Provided by Damaris Phillips
Categories main-dish
Time 1h35m
Yield 6 servings
Number Of Ingredients 24
Steps:
- Preheat the oven to 425 degrees F. Line a baking sheet with parchment.
- For the sauce: Combine the tomatoes, onions, garlic and bay leaf in large Dutch oven. Season with salt and pepper and bring to a simmer over medium heat. Simmer, partially covered, until the tomatoes have broken down and the sauce has slightly thickened, 30 to 45 minutes. (If needed, cook uncovered for another 10 minutes until thickened to desired consistency.) Remove the bay leaf and pulse the sauce with an immersion blender until slightly smooth but still rough. Add the butter and half of the parsley and season to taste. Keep warm over medium heat until the meatballs are ready.

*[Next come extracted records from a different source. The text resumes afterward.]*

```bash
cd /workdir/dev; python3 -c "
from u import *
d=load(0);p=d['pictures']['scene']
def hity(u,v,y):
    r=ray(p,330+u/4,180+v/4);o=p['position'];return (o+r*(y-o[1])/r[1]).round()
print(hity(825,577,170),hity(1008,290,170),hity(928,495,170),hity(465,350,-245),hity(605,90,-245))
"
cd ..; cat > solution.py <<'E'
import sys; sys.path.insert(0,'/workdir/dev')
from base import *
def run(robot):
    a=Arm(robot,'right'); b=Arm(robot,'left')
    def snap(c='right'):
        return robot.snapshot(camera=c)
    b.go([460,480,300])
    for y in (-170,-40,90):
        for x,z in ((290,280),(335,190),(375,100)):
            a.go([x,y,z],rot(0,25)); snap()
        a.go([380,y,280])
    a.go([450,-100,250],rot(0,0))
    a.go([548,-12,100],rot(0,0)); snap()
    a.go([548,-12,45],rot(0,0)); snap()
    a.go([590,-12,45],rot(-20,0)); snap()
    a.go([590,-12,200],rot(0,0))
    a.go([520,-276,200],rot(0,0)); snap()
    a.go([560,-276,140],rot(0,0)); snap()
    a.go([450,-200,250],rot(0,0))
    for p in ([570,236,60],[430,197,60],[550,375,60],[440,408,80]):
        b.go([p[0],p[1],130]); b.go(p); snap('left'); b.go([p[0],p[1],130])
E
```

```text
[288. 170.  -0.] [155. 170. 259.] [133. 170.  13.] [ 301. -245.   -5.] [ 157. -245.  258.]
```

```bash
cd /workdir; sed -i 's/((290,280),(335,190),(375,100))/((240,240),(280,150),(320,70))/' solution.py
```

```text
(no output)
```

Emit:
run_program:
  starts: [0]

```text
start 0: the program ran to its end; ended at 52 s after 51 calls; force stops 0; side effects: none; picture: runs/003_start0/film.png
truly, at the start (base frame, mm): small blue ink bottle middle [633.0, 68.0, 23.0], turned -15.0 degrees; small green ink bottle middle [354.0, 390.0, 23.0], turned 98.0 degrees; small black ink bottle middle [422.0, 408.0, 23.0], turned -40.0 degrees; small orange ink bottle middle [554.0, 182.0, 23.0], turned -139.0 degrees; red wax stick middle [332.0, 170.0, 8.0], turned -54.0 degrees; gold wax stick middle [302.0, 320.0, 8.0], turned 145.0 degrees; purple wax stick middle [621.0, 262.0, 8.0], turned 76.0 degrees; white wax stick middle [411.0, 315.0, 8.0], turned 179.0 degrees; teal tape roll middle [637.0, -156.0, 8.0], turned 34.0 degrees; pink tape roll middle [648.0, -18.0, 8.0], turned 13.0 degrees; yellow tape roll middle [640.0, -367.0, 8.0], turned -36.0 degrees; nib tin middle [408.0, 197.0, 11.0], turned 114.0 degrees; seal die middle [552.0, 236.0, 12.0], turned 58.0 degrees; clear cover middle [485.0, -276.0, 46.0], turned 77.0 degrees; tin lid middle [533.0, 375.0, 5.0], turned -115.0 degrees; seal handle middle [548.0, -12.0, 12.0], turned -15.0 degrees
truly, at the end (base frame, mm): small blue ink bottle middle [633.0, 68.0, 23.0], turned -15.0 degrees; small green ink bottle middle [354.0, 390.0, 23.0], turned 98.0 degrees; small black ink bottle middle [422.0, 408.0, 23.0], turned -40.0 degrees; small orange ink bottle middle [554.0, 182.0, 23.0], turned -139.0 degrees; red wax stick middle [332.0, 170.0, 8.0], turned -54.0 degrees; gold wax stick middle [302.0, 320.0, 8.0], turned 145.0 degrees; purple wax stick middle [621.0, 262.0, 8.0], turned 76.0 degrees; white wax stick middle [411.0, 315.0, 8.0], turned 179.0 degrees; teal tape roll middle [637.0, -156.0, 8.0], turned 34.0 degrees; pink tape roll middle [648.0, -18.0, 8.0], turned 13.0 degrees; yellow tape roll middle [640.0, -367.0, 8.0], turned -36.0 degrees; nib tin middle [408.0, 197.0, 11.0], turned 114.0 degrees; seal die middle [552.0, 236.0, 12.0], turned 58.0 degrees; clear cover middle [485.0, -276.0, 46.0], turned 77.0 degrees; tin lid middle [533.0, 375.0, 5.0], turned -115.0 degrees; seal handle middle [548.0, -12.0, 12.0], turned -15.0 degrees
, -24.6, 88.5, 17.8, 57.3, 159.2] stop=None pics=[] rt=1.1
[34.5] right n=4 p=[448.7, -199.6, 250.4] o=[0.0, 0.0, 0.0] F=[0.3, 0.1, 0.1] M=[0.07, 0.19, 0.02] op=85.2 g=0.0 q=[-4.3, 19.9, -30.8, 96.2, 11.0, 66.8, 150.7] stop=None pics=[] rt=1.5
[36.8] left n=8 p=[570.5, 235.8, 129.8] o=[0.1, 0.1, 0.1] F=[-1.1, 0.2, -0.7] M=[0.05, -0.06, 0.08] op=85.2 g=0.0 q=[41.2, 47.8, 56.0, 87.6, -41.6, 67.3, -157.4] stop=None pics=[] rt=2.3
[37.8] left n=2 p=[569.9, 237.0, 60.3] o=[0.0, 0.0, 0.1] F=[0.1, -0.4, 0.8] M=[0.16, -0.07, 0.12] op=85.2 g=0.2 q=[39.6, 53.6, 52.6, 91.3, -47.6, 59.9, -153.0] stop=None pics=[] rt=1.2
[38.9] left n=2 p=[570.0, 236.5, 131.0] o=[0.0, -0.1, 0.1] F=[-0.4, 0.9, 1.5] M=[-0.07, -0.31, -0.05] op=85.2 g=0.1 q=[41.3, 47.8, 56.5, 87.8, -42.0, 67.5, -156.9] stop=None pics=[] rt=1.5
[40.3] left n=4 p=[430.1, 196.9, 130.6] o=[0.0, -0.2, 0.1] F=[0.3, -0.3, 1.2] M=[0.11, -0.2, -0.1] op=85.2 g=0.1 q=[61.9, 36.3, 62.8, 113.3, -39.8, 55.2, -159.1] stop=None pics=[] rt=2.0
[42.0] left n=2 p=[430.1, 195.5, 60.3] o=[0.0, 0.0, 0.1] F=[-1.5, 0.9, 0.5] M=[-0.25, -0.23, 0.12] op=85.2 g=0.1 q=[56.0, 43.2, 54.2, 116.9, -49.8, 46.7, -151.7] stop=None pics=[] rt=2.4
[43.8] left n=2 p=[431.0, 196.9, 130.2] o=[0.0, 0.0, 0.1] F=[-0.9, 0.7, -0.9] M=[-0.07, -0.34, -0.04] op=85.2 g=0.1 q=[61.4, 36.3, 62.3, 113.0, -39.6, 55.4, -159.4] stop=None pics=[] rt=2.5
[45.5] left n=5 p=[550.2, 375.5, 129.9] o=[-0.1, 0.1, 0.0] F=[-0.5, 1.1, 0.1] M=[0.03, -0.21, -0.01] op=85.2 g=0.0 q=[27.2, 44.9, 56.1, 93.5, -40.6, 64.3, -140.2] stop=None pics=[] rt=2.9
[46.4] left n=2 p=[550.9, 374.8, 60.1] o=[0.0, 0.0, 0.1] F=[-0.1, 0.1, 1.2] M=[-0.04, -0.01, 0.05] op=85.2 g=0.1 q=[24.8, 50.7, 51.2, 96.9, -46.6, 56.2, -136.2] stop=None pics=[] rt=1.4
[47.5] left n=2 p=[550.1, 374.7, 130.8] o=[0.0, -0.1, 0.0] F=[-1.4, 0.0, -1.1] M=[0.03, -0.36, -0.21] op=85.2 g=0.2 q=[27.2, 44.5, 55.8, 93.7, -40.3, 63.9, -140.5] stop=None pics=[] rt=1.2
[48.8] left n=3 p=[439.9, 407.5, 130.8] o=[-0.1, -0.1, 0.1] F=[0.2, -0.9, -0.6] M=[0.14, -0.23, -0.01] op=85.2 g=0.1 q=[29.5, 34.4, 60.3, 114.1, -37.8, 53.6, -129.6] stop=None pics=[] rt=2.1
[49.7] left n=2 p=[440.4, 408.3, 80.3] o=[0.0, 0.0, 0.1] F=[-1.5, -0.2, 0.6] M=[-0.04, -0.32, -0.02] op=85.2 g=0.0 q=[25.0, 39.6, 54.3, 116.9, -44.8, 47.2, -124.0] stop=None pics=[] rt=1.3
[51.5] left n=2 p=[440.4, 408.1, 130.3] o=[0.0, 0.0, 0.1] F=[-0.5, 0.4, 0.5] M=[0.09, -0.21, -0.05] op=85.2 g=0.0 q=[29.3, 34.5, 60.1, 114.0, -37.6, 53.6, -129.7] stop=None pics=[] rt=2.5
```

- For the meatballs: While the sauce is simmering, start on the meatballs. In a large saute pan, heat the olive oil over medium-high heat. Add the onions and saute until tender, 5 to 7 minutes. Remove the pan from the heat.
- Combine the Italian seasoning, red pepper flakes, sage and 1/2 cup of the milk in a small bowl and set aside to allow the dried herbs to reconstitute, about 5 minutes. This will soften the spices and release their flavors.
- Transfer the sauteed onions and milk mixture to a large bowl. Add the ground beef, couscous, grated Parmesan, ricotta, eggs, garlic and 2 teaspoons kosher salt. Combine with your hands, making sure not to overmix. If the mixture looks too dry, add the remaining 1/4 cup milk. Using a 1 1/2-ounce-portion scoop or a scant 1/4 cup, scoop the mixture onto the prepared baking sheet. The mixture should yield 30 meatballs.
- Bake the meatballs until firm on the outside but slightly undercooked in the center, 10 to 15 minutes. Add the meatballs to the blended sauce and cook until cooked through, 10 minutes.
- For the pasta: In a large high-sided saute pan, bring 5 cups water, 3 cups of wine, and some salt to a boil. Add the pasta and cook until al dente, about 9 minutes, pressing the pasta down as it cooks to make sure it is fully submerged in the liquid.
- Strain the cooked pasta and return it to the pan along with any remaining wine (there should only be a little bit, less than 1/4 cup) and 1 cup of the sauce. Toss to combine. Serve immediately, topped with more sauce and the meatballs. Garnish with the remaining parsley and shaved Parmesan.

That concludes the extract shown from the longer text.